タイの主要電力会社CKPower(CKP)は、2025年度の業績に対する配当として、総額7億1500万バーツ(約35億7500万円)の支払いを承認しました。この決定は2026年4月23日に開催された年次株主総会で承認され、5月22日に株主へ支払われる予定であるとKhaosodが報じています。
CKPower、株主への大規模配当を承認
CKPowerは、2025年度の堅調な業績を受けて、1株あたり0.088バーツの配当を決定しました。これにより、合計で7億1500万バーツ(約35億7500万円)が株主に還元されることになります。配当の権利確定日は2026年5月8日、支払日は2026年5月22日と発表されました。
同社は、地域で最大級の再生可能エネルギー発電事業者であり、カーボンフットプリントが最も低い企業の一つとして知られています。今回の配当承認は、同社の財務健全性と持続的な成長戦略が評価された結果と言えるでしょう。

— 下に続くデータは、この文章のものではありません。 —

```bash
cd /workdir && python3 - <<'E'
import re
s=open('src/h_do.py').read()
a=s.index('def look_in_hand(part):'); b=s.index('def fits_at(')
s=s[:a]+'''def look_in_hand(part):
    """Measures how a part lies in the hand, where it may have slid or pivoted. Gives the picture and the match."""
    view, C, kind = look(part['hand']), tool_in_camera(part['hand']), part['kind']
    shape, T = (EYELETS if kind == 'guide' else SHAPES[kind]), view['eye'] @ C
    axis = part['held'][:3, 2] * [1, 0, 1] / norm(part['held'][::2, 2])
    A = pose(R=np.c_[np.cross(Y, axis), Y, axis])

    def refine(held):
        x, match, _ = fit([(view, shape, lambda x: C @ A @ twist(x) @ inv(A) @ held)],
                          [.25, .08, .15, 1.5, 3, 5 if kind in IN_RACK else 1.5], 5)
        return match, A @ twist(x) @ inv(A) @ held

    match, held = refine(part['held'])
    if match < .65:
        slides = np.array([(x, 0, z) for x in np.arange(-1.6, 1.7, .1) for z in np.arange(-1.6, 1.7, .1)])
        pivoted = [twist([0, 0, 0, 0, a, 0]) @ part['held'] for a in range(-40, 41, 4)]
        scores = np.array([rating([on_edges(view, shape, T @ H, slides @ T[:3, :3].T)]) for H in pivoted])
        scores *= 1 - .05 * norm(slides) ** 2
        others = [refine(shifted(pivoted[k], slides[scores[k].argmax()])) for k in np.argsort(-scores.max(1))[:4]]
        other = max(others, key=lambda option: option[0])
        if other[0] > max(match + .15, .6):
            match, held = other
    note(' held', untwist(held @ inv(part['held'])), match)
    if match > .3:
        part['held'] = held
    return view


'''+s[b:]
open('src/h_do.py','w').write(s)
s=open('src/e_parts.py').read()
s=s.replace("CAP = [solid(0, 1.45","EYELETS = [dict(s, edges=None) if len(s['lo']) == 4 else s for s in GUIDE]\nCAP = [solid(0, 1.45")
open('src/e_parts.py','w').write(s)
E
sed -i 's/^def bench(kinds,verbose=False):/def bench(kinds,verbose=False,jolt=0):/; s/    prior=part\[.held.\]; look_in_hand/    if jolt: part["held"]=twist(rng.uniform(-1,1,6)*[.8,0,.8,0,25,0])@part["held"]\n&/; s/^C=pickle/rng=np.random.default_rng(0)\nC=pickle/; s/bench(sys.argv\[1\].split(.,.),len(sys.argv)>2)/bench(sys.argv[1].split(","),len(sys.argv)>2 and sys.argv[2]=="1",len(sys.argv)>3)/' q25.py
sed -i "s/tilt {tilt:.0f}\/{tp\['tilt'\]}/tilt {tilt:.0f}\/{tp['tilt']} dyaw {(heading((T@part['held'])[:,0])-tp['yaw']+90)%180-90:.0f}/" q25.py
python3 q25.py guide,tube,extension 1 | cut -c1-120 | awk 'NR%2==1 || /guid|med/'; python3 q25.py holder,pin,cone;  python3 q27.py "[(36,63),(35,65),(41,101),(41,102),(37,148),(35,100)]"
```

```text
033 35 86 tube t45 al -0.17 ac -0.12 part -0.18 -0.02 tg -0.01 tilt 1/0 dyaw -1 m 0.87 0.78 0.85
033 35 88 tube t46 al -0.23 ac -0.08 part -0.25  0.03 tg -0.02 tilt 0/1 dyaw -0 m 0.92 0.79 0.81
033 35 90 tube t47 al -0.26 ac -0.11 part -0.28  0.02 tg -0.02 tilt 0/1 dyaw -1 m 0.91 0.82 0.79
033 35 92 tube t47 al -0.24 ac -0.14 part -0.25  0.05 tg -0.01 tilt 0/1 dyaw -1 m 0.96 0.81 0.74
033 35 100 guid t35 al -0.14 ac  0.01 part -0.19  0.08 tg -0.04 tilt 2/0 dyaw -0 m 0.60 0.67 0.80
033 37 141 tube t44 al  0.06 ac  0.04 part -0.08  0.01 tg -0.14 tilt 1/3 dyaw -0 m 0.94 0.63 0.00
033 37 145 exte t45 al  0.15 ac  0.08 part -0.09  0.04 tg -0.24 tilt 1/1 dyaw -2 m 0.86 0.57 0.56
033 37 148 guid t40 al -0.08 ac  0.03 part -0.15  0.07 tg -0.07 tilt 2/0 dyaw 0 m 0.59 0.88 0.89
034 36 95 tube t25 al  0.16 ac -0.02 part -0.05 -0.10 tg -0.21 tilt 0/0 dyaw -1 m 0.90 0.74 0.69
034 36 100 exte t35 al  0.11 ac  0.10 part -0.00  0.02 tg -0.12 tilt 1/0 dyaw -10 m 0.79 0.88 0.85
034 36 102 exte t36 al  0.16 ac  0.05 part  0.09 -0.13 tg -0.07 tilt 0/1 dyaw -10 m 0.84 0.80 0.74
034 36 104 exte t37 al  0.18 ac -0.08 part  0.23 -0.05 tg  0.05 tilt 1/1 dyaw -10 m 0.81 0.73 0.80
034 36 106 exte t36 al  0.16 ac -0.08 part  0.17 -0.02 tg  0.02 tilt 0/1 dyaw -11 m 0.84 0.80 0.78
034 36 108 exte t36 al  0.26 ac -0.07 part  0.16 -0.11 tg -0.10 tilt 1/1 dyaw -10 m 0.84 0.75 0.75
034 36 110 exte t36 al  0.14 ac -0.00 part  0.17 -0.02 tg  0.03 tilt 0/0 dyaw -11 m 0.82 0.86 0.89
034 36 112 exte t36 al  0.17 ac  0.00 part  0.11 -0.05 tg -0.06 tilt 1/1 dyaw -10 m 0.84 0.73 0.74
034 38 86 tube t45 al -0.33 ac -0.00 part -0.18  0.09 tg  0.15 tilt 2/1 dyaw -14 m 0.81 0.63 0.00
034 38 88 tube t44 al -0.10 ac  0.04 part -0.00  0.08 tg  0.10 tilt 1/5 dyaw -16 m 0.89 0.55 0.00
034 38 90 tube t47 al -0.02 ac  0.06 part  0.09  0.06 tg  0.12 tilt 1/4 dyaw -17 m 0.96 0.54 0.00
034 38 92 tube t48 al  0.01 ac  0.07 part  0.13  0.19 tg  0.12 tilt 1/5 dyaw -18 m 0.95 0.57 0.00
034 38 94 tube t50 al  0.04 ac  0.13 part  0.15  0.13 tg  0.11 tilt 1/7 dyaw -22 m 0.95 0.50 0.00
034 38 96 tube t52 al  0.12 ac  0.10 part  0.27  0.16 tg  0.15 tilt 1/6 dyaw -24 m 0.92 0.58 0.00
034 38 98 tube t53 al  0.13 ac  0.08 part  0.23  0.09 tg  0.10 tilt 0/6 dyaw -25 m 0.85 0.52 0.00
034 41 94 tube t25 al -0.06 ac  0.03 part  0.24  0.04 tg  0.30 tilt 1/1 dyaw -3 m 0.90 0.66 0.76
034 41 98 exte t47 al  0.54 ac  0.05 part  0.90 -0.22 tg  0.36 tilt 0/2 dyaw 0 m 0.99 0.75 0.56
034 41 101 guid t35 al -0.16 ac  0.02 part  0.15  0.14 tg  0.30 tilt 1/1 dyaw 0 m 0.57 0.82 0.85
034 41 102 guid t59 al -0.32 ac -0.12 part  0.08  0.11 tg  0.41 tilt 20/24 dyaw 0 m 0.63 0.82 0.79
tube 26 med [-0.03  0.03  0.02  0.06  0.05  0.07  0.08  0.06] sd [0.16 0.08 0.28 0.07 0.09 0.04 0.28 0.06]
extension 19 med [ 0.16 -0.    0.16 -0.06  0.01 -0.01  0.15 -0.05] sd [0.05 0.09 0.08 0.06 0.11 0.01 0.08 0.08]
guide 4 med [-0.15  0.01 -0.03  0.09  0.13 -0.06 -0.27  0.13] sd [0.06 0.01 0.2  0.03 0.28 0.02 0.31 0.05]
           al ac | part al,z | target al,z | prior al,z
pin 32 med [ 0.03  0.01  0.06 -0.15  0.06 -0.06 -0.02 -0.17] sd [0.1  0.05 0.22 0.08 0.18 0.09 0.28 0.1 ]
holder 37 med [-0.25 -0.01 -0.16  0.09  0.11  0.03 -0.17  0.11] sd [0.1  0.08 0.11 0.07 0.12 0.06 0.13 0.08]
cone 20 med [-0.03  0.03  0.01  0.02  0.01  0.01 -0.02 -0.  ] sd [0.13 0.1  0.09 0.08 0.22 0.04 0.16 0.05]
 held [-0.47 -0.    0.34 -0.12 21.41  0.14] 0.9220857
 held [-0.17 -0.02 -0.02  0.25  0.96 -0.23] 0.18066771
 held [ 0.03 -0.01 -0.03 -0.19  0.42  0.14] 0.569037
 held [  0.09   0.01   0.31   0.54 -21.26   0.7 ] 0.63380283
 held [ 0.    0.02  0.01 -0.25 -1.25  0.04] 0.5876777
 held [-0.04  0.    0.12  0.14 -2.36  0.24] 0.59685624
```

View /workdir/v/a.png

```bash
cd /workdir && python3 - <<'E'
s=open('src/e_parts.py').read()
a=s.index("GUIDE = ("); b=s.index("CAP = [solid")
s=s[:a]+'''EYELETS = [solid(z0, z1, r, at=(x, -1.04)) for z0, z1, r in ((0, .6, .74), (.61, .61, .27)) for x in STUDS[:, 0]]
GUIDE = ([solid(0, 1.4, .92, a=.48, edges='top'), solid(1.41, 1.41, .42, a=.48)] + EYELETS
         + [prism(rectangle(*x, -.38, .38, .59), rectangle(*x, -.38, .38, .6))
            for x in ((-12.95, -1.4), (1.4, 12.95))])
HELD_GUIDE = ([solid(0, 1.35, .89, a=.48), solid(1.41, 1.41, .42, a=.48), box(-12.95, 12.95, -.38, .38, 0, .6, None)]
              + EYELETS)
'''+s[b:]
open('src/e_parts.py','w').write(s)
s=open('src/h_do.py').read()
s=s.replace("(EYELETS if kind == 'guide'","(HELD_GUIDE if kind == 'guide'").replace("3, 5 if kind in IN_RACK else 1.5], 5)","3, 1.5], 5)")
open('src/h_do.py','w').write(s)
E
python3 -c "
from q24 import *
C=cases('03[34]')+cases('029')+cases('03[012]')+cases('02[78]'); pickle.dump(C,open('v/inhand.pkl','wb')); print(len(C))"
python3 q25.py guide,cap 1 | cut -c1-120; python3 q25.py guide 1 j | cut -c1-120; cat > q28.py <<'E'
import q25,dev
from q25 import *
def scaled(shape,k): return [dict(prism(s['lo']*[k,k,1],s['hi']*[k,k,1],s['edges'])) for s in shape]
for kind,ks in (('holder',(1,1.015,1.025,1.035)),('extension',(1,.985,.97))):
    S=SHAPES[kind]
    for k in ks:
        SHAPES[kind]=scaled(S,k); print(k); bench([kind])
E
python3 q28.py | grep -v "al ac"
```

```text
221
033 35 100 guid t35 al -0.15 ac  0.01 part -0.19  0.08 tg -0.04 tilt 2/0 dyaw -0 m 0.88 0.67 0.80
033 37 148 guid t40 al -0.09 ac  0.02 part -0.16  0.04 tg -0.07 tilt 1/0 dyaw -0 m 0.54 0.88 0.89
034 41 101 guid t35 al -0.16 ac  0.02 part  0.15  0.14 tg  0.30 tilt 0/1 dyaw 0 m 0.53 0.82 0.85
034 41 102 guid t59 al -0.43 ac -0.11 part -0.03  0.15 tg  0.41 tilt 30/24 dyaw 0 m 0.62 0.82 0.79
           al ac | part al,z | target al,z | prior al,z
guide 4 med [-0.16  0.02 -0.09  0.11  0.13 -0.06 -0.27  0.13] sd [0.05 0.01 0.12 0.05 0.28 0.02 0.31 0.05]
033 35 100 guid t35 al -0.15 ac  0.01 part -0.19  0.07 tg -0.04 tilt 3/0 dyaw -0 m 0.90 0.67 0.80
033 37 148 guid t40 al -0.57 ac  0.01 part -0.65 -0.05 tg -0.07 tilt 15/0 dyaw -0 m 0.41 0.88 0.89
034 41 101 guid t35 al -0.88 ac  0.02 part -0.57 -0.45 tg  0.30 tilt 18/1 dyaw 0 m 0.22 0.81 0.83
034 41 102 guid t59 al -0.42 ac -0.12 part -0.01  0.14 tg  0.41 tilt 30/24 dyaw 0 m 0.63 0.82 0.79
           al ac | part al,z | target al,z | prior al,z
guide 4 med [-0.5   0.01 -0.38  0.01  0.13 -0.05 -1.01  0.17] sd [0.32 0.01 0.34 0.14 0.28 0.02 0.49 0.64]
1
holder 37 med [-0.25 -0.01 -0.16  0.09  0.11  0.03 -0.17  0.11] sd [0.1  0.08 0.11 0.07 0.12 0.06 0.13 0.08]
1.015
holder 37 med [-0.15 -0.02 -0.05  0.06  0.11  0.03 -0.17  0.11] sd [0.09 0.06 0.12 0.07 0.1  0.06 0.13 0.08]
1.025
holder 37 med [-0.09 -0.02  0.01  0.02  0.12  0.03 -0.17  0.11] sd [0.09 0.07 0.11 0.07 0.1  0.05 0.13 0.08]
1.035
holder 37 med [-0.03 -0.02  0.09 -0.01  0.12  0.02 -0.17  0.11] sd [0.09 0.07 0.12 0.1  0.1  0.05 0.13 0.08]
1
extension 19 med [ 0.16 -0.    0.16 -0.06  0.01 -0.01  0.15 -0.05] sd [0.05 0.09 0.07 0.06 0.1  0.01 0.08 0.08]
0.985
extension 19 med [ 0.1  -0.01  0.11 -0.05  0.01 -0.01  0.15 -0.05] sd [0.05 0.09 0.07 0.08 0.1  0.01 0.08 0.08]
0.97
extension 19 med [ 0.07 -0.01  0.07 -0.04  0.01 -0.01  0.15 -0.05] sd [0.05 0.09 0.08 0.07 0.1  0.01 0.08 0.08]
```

再生可能エネルギー分野のリーダーとしてのCKPower
CKPowerは、タイにおける再生可能エネルギー分野のパイオニア的存在です。タイ政府は、気候変動対策として再生可能エネルギー導入に力を入れており、固定価格買取制度や税制優遇などの政策を通じて、企業のグリーン投資を積極的に支援しています。このような背景のもと、CKPowerは水力発電や太陽光発電など、様々な再生可能エネルギー源の開発を推進し、タイの電力供給の安定化と脱炭素化に大きく貢献してきました。
特に、ASEAN地域全体が温室効果ガス削減目標を掲げる中、CKPowerのような低炭素フットプリントを持つ企業の役割はますます重要になっています。タイは2065年までのネットゼロ排出目標を掲げており、その達成には民間企業の積極的な取り組みが不可欠です。
2050年ネットゼロ目標へ向けたCKPowerの戦略
CKPowerは、今回の配当決定にとどまらず、2050年までの温室効果ガス排出量ネットゼロという野心的な目標を掲げ、その達成に向けて具体的な戦略を進めています。バリューチェーン全体での再生可能エネルギー開発を推進するほか、タイのエネルギー安全保障を強化するための取り組みにも注力しています。
さらに、人材、技術、リスク管理、イノベーションの継続的な向上を通じて、組織全体の能力を強化しています。これらの取り組みは、タイが目指す持続可能な社会の実現と、国際的な脱炭素化の流れに沿ったものであり、同社の長期的な企業価値向上にも繋がるものと期待されています。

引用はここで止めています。